Another 0.5 per cent will go to the Black Screen Office Fund, the Canadian Independent Screen Fund for BPOC Creators or the Broadcasting Accessibility Fund. The Indigenous Screen Office of Canada, which supports the telling of Indigenous-led stories across film, television and digital media, will receive 0.5 per cent of the money.
The Indigenous Music Office, a new fund supporting Indigenous music, will receive 0.15 per cent of the funding by December.
The MPA – Canada said it was concerned about having to pay into a local news fund administered by the Canadian Association of Broadcasters.
Kevin Desjardins, president of the Canadian Association of Broadcasters (CAB), said “the MPA – Canada’s lawsuit fully demonstrates the foreign global streamers’ avaricious approach to the Canadian market.”

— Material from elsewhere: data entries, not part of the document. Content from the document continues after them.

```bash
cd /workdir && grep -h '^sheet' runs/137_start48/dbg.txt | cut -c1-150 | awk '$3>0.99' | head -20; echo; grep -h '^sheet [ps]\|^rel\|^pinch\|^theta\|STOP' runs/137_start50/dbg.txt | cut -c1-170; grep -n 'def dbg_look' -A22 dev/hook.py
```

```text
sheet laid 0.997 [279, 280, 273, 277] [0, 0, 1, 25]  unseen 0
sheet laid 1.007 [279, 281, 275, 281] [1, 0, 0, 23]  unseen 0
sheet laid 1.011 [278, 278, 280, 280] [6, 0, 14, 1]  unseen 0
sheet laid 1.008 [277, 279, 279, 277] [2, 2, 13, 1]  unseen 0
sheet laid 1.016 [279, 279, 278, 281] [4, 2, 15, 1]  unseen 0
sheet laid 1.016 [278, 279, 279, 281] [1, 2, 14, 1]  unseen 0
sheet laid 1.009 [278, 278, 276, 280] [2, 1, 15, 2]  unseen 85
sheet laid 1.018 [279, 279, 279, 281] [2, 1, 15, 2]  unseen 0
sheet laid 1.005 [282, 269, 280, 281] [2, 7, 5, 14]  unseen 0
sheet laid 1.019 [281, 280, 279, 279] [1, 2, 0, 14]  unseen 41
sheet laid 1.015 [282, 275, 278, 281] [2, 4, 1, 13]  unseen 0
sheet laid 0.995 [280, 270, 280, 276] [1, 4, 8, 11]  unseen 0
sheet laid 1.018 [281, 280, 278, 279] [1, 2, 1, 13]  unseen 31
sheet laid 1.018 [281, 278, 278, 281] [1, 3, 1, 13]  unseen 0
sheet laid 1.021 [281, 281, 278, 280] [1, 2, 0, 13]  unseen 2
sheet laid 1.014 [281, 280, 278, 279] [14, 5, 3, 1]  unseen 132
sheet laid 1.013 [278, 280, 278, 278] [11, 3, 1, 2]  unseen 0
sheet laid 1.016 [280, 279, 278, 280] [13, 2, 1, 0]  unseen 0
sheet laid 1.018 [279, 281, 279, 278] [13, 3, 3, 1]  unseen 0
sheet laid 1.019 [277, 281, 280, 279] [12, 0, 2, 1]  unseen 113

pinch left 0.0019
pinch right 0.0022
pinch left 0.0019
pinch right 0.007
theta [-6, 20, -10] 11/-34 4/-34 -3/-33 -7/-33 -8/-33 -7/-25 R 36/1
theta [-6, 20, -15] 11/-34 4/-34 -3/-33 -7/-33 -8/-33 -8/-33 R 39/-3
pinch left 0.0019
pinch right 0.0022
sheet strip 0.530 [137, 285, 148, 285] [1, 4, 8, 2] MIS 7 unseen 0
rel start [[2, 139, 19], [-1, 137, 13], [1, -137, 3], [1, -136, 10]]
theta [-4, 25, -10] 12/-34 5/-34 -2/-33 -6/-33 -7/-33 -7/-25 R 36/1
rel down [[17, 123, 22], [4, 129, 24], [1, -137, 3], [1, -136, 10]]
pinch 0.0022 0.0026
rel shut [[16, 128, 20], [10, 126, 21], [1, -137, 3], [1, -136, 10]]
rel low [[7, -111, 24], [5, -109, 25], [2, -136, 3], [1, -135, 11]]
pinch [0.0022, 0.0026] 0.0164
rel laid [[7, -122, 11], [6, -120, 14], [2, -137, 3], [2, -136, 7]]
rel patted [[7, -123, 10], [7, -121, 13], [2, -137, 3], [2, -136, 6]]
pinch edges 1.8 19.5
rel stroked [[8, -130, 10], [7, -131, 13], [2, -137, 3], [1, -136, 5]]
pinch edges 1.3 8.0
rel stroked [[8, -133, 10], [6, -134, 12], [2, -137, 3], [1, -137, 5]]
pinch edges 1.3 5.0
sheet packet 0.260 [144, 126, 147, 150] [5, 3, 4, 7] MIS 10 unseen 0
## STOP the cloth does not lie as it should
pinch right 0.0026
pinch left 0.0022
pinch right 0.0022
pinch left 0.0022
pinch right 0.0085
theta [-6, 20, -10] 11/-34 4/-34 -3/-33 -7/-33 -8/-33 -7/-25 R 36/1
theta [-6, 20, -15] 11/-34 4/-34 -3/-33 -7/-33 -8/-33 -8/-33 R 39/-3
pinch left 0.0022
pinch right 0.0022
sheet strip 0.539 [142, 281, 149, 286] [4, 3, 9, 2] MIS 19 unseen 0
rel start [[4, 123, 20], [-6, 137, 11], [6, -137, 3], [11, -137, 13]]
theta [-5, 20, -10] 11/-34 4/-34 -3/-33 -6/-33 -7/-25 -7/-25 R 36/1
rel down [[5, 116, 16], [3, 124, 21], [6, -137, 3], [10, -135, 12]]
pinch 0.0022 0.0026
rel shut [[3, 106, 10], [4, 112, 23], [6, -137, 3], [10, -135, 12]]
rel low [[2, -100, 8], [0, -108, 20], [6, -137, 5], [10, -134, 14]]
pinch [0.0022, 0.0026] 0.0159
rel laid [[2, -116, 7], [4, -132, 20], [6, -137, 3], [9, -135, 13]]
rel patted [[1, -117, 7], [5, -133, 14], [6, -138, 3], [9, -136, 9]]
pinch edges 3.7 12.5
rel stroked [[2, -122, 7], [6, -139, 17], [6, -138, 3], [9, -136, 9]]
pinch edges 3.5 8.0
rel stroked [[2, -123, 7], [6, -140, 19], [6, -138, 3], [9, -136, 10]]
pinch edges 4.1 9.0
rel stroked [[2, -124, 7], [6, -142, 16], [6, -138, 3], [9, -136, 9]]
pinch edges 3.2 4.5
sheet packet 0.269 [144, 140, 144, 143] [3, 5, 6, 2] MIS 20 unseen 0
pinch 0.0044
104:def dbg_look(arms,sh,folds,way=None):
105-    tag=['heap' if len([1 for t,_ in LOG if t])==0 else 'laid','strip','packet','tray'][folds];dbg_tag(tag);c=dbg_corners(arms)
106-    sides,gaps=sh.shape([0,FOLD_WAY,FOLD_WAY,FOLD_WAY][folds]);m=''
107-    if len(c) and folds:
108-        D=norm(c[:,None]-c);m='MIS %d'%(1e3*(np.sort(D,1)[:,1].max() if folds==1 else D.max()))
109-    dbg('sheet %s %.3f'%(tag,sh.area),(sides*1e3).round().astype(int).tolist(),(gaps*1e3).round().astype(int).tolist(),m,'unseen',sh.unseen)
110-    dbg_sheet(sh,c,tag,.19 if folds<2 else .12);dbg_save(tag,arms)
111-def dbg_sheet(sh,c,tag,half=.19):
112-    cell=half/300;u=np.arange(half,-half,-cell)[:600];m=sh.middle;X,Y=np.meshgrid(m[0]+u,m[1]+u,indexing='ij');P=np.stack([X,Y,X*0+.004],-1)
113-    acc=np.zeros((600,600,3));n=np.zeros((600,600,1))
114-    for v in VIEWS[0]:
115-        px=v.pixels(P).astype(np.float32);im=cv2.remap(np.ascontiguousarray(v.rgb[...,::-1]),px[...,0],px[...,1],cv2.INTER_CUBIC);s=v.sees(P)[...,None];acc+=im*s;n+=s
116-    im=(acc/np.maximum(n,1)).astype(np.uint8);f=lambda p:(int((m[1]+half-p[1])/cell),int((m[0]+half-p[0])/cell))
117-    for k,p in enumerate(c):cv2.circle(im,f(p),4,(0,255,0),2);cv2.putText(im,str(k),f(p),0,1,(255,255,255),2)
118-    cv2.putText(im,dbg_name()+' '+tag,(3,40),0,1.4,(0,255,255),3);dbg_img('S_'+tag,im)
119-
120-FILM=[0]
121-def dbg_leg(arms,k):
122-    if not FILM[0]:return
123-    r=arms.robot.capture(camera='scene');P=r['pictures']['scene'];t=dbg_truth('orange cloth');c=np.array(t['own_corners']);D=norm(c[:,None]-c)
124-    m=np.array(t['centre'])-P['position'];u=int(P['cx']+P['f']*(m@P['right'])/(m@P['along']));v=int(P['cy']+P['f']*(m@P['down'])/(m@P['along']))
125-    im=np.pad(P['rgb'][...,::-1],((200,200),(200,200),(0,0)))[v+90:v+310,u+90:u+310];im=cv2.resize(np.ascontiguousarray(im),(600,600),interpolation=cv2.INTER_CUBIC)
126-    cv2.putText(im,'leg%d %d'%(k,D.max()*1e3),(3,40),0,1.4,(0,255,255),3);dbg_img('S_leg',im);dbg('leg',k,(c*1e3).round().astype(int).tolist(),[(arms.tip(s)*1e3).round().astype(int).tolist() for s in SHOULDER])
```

“As the foreign global streamers remain focused on sucking billions of Canadian dollars out of the Canadian-owned media system, the CAB remains focused on ensuring that we keep Canadian journalists in Canadian newsrooms,” he said. “The CAB has acts as the administrator of funds such as the Independent Local News Fund, with a focus on the efficient distribution of funds to broadcasters, without fees and additional administrative burden. The CAB has historically received similar confidential financial information from cable and satellite distributors and dealt with it appropriately and without issue. We have the ability and the integrity to do so going forward.”
Mirabella Salem, a spokesperson for the CRTC, said “the Online Streaming Act, which amended the Broadcasting Act, requires the CRTC to modernize the Canadian broadcasting framework.”
“As this particular matter is before the Federal Court of Appeal, it would be inappropriate for the CRTC to comment.”